In these ways and others, immigration offices can continue to efficiently process cases without backing up the immigration queue of cases ad infinitum.

The second question is how to protect members of the public and U.S.C.I.S. and contracted workers entering the premises.

  1. Although unproven as to whether they can be reinfected or infect others, the government should have as many security personnel as possible available out front who have already tested positive for antibodies to the coronavirus to first meet people coming into the buildings.
  2. Social distance the line.
  3. Take no-contact forehead temperature checks on everyone before they enter the building.
  4. Hand out masks and gloves to those entering the building.
  5. Do not ask members of the public to take off their shoes.
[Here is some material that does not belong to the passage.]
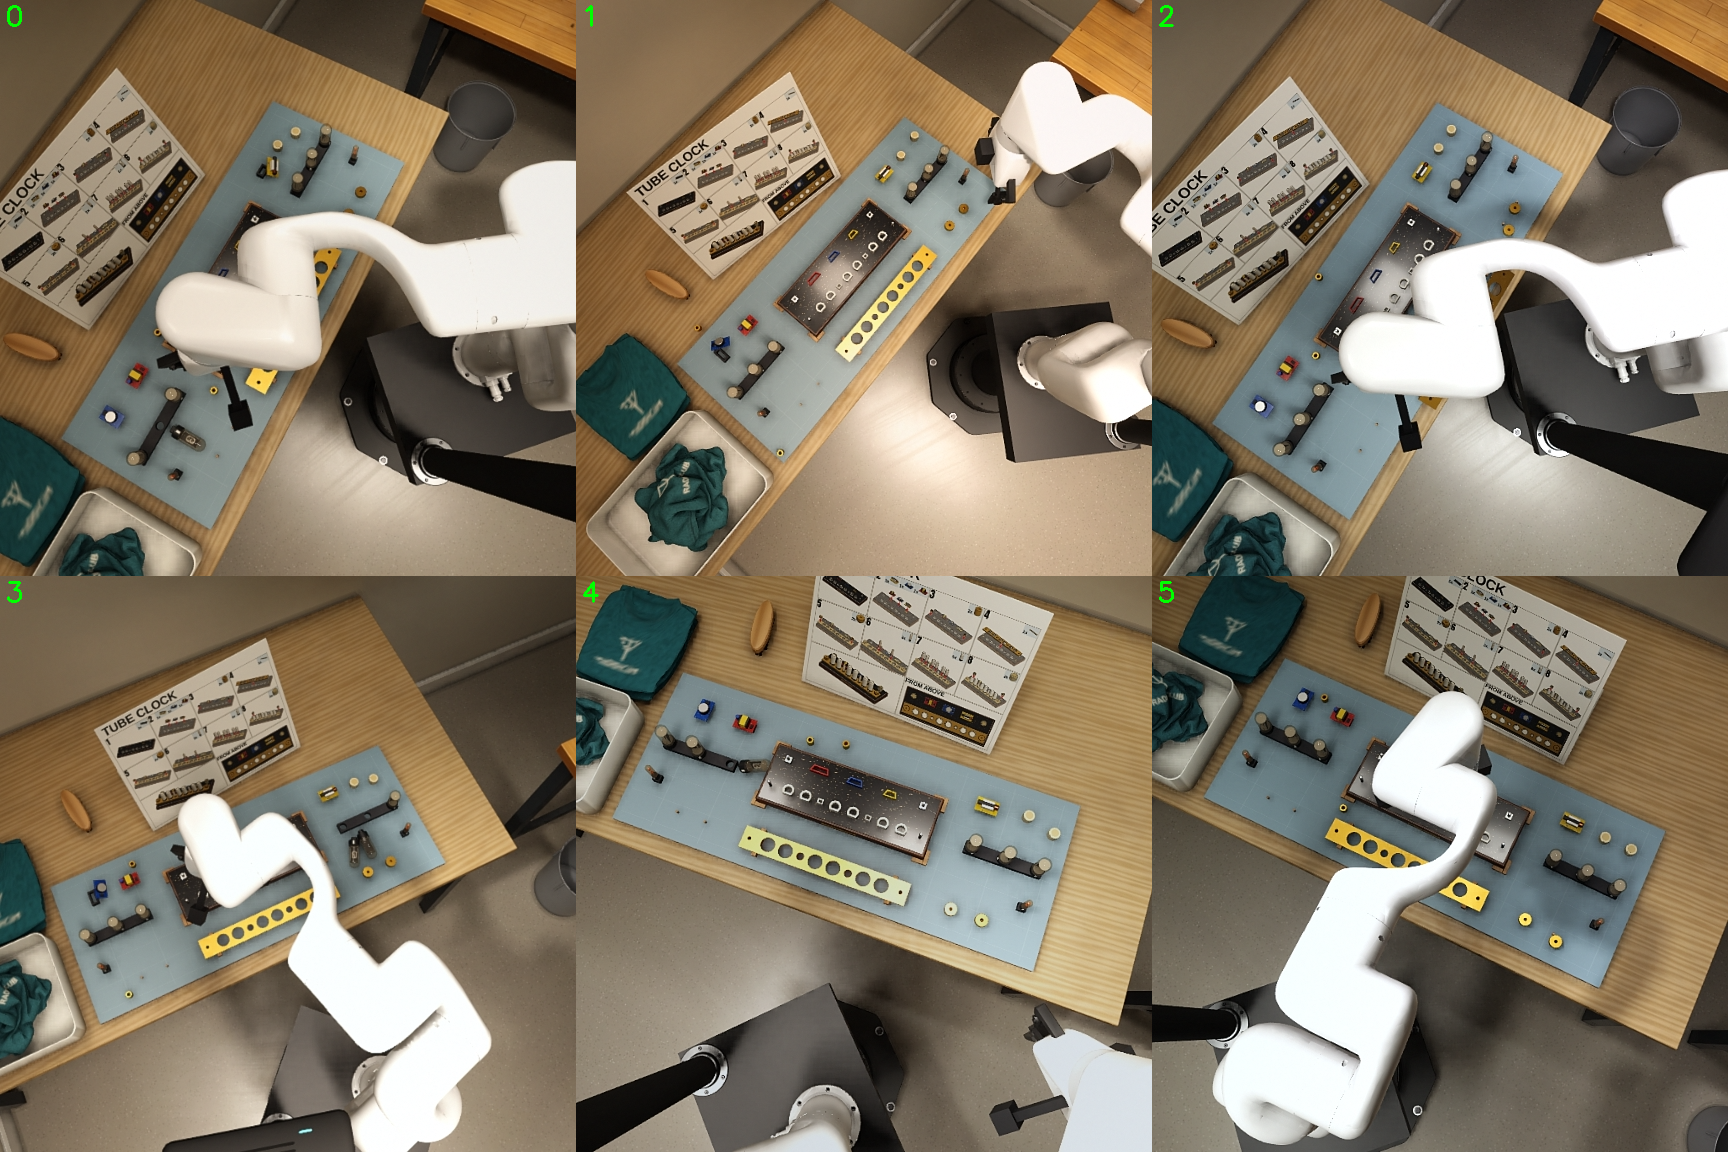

A terrorist with a shoe bomb would cause minimal damage in a socially distanced office, would only be a blip on the news with everyone concentrated on the pandemic (which has so far taken a gruesome death count of 75,000 US citizens, permanent residents, nonimmigrants and undocumented), and could cause more damage infecting himself or herself and then others with the coronavirus.
  6. After each use, sanitize the bins into which people place their belongings to go through security.
  7. Increase the number of available bins and persons wiping them down so as to not make going through security a nightmare.
  8. Social distance the customers from the security clearance until they arrive at the designated room, including limiting the numbers on each elevator.
  9. In the interview room, maintain social distancing in the waiting areas by removing seating or (even easier) putting tape across a number of chairs to maintain social distance.
  10. Place receptionists, clerks and officers behind plexiglass or other barriers while working with or interviewing individuals.
  11. Ensure that all employees have adequate numbers of masks and gloves.
  12. Have firm instruction that interviewing officers must use masks and gloves while interviewing.
  13. Reconfigure the back room space to allow all U.S.C.I.S. employees sufficient social distancing space, erecting barriers between them, and creating more common walkways to avoid crowding.
  14. Ensure that both customers and officers/clerks/receptionists wear disposable gloves at all times.
  15. Give the people being interviewed disposable pens if they did not bring their own that they can either keep or drop in a box for sanitizing and reuse.
  16. Sanitize the index fingerprint screen after every interviewee places his/her prints or eliminate the need to do such.
  17. Install more hand sanitizers all over the building and make sure that they are filled quickly upon being emptied.
  18. Put more paper towels in the bathrooms and ensure that they remain available so that people do not have to touch objects with their hands alone.
  19. Think about changing bathroom doors where needed so that they swing both ways and there is no need to grab the knob to enter or exit.
  20. Clean the bathrooms open to the public on an hourly or two-hour basis.

These are some but clearly not all of the ways that a safe experience can be had by everyone entering the reopened immigration offices.

Hopefully U.S.C.I.S. has a good plan that incorporates many of the above features when it reopens.  And above all, everyone from the top of the agency down to the security guards should be merciful and use common sense in dealing with people working in the buildings and the general public. People with appointments should not be turned away or looked upon with disapproval if late given the delays attendant to the pandemic, including lack of reliable transportation. Persons with appointments cannot be expected to come early to avoid being late as they would not be welcome to take up seating in any eating establishment with limited capacity or to congregate for hours outside the federal buildings.